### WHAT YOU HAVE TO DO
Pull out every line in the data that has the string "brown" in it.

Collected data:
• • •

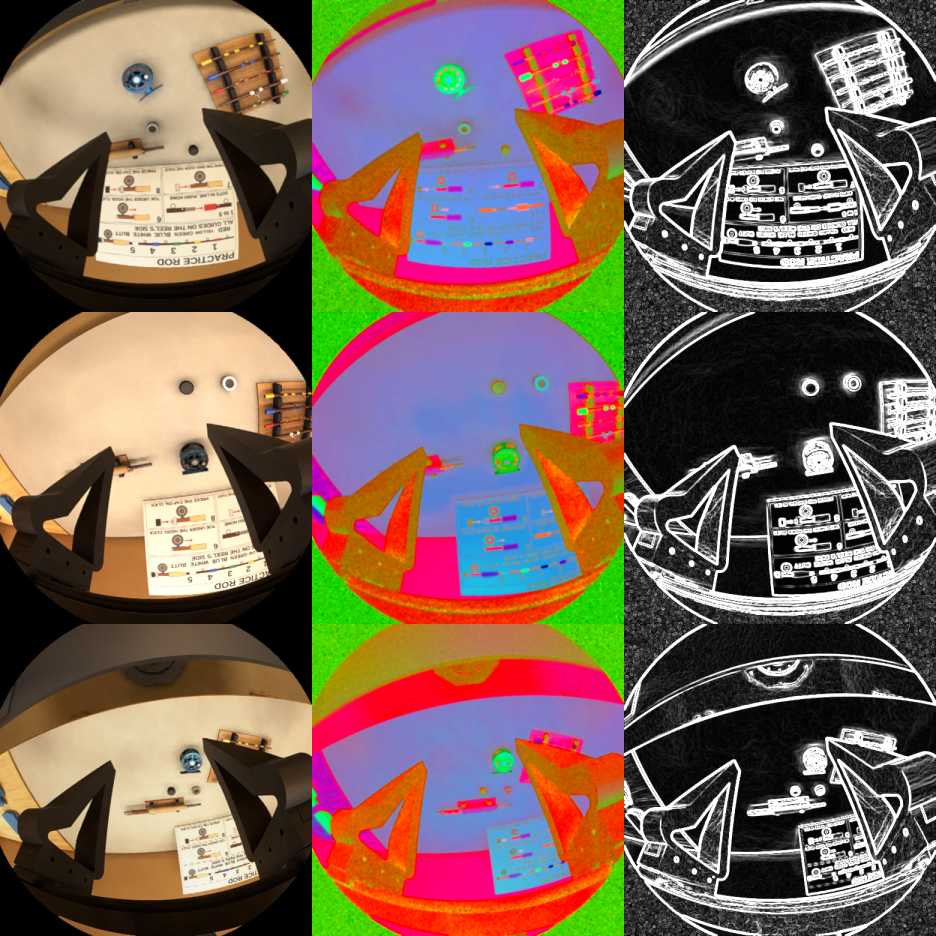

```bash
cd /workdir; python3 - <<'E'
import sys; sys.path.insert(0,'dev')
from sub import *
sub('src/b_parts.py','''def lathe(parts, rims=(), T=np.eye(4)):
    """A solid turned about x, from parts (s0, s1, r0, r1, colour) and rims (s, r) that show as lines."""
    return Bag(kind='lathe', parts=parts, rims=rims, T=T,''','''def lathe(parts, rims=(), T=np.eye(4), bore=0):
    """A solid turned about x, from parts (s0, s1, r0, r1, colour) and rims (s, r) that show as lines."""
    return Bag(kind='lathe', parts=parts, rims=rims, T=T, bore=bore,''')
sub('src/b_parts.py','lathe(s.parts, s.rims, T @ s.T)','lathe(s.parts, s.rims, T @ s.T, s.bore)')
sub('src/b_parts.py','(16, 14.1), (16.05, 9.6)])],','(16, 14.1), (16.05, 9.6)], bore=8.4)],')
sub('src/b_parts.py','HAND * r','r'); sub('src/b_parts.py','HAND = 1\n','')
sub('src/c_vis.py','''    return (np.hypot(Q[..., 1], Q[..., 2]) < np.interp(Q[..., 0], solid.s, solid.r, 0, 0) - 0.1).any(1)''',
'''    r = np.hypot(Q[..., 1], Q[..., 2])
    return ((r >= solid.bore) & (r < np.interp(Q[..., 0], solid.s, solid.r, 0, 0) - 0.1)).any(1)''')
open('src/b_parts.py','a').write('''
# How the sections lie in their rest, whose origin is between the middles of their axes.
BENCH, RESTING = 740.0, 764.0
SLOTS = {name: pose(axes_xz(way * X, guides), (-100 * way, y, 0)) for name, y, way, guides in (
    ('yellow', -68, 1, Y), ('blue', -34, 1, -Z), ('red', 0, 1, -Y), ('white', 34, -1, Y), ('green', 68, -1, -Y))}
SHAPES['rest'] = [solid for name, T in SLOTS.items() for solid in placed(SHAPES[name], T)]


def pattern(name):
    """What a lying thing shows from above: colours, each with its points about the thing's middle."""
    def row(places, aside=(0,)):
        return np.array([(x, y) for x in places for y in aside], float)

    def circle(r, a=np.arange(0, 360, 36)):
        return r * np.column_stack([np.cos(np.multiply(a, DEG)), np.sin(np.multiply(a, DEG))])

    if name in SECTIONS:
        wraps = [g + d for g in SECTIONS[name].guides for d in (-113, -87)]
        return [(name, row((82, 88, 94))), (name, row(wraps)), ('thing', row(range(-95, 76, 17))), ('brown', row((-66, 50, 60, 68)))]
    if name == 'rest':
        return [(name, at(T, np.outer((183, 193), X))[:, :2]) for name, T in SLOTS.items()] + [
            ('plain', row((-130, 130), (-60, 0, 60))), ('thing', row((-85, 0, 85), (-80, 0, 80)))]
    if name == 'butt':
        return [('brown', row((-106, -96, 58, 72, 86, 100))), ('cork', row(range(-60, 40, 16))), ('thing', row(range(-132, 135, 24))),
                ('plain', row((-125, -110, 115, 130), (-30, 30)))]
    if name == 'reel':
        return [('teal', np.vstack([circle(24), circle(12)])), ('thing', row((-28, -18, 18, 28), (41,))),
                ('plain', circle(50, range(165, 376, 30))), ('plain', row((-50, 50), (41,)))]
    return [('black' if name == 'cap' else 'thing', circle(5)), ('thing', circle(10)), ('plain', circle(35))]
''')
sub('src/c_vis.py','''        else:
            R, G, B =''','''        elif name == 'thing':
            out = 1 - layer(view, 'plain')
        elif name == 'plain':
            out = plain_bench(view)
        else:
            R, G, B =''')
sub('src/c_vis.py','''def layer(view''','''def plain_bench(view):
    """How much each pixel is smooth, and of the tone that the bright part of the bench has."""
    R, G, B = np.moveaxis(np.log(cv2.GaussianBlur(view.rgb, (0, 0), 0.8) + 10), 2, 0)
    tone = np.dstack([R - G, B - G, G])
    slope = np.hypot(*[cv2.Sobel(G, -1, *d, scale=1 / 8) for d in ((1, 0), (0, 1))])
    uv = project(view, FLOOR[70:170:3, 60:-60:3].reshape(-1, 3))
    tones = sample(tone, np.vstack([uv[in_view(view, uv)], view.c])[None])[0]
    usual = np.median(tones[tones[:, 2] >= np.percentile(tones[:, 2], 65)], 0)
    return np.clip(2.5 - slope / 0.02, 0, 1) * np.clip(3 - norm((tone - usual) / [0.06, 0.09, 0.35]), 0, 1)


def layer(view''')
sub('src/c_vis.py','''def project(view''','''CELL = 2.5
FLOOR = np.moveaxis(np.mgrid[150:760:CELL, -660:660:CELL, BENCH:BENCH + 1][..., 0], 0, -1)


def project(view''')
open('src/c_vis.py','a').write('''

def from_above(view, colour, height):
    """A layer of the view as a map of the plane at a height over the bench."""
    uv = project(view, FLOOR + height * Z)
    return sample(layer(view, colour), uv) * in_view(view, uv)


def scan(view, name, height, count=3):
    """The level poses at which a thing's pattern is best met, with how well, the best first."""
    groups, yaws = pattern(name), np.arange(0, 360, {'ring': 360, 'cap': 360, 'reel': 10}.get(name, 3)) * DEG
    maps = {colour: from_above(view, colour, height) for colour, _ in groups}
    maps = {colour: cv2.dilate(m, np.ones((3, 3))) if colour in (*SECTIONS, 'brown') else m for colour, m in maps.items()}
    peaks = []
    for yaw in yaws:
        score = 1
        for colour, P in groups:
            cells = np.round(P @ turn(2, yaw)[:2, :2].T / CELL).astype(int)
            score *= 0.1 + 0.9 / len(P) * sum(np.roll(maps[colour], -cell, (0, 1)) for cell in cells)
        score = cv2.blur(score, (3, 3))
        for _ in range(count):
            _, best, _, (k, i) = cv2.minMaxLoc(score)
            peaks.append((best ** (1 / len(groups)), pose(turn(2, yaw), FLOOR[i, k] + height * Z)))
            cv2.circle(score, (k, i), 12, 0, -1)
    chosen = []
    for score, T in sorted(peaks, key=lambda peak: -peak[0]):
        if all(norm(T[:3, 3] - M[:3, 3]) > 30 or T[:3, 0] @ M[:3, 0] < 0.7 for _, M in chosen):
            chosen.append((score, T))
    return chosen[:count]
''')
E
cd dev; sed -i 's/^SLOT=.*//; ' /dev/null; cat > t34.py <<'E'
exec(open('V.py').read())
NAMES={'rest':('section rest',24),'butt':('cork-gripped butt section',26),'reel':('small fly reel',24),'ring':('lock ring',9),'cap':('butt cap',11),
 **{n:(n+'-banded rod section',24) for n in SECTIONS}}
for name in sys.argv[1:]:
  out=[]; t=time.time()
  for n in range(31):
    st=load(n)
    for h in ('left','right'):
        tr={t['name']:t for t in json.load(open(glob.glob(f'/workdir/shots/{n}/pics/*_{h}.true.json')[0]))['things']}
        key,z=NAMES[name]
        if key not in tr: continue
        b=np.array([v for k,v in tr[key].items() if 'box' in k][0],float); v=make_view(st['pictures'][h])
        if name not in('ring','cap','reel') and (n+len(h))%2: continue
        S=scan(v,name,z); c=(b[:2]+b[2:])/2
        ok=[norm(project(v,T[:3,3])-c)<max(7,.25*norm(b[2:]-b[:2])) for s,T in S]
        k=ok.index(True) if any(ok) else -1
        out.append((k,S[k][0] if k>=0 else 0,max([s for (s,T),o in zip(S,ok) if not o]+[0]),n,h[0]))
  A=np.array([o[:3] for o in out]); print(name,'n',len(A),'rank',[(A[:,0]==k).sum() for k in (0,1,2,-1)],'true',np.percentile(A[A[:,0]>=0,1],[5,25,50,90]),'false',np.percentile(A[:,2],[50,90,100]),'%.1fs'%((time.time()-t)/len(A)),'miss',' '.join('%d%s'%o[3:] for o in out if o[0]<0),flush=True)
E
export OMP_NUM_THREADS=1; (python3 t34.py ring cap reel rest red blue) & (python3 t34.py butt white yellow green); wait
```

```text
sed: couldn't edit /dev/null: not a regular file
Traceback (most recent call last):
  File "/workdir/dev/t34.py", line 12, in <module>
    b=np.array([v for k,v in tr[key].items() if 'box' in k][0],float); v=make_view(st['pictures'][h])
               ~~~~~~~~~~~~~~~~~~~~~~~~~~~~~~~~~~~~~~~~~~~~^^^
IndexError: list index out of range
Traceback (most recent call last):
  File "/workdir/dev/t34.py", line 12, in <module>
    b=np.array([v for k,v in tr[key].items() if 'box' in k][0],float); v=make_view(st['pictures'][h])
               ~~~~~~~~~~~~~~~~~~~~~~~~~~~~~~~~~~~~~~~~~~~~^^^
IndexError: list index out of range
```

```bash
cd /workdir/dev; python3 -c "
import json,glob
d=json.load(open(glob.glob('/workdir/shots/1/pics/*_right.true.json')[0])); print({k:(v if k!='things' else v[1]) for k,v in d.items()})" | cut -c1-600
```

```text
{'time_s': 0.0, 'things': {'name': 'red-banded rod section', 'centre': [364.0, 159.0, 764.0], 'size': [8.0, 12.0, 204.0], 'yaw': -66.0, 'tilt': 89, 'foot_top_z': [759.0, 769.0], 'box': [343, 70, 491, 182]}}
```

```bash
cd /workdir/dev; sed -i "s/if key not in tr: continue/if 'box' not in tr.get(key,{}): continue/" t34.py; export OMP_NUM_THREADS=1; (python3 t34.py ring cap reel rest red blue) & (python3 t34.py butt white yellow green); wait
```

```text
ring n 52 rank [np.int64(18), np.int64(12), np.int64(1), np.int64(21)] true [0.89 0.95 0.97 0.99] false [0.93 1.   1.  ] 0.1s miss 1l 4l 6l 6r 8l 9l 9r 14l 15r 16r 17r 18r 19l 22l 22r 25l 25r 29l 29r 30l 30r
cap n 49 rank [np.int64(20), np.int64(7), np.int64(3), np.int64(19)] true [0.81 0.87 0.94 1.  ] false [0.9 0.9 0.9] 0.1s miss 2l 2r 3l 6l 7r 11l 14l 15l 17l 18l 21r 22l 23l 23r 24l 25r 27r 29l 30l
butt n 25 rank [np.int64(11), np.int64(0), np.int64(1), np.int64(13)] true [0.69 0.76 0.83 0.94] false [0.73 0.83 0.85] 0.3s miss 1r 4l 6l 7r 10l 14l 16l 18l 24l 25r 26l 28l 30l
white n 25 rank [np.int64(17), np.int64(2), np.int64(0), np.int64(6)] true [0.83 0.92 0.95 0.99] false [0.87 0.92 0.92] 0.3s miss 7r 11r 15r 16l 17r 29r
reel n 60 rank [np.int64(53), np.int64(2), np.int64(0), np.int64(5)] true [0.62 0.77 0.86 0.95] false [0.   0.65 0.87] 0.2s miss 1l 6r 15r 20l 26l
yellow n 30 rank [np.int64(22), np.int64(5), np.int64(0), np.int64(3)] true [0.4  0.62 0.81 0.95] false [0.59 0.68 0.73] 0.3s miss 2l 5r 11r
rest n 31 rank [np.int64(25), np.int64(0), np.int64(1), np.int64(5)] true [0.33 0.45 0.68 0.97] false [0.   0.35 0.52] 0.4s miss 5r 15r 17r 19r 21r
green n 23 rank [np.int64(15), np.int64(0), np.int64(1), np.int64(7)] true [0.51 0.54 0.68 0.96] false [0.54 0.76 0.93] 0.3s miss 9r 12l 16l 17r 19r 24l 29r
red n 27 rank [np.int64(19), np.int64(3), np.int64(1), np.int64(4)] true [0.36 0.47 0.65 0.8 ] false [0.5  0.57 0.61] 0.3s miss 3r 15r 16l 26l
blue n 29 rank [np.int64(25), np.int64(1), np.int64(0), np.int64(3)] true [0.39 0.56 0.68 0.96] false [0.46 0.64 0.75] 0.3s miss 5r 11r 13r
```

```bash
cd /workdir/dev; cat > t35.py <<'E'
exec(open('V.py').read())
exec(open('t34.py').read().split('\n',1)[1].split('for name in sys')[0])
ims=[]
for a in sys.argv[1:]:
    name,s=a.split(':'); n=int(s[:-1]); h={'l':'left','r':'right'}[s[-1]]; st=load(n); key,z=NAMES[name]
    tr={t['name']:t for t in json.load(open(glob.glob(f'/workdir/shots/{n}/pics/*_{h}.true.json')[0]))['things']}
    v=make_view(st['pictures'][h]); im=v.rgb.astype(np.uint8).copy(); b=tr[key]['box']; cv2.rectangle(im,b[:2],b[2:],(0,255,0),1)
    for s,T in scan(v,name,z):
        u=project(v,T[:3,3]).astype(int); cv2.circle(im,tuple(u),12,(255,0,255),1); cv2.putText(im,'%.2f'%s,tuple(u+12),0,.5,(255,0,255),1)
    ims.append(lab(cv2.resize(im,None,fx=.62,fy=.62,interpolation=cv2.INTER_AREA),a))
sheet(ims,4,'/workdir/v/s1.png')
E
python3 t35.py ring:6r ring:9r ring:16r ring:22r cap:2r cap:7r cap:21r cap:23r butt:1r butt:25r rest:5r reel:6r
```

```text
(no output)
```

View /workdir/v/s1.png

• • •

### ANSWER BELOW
        return [(name, row((82, 88, 94))), (name, row(wraps)), ('thing', row(range(-95, 76, 17))), ('brown', row((-66, 50, 60, 68)))]
        return [('brown', row((-106, -96, 58, 72, 86, 100))), ('cork', row(range(-60, 40, 16))), ('thing', row(range(-132, 135, 24))),
    maps = {colour: cv2.dilate(m, np.ones((3, 3))) if colour in (*SECTIONS, 'brown') else m for colour, m in maps.items()}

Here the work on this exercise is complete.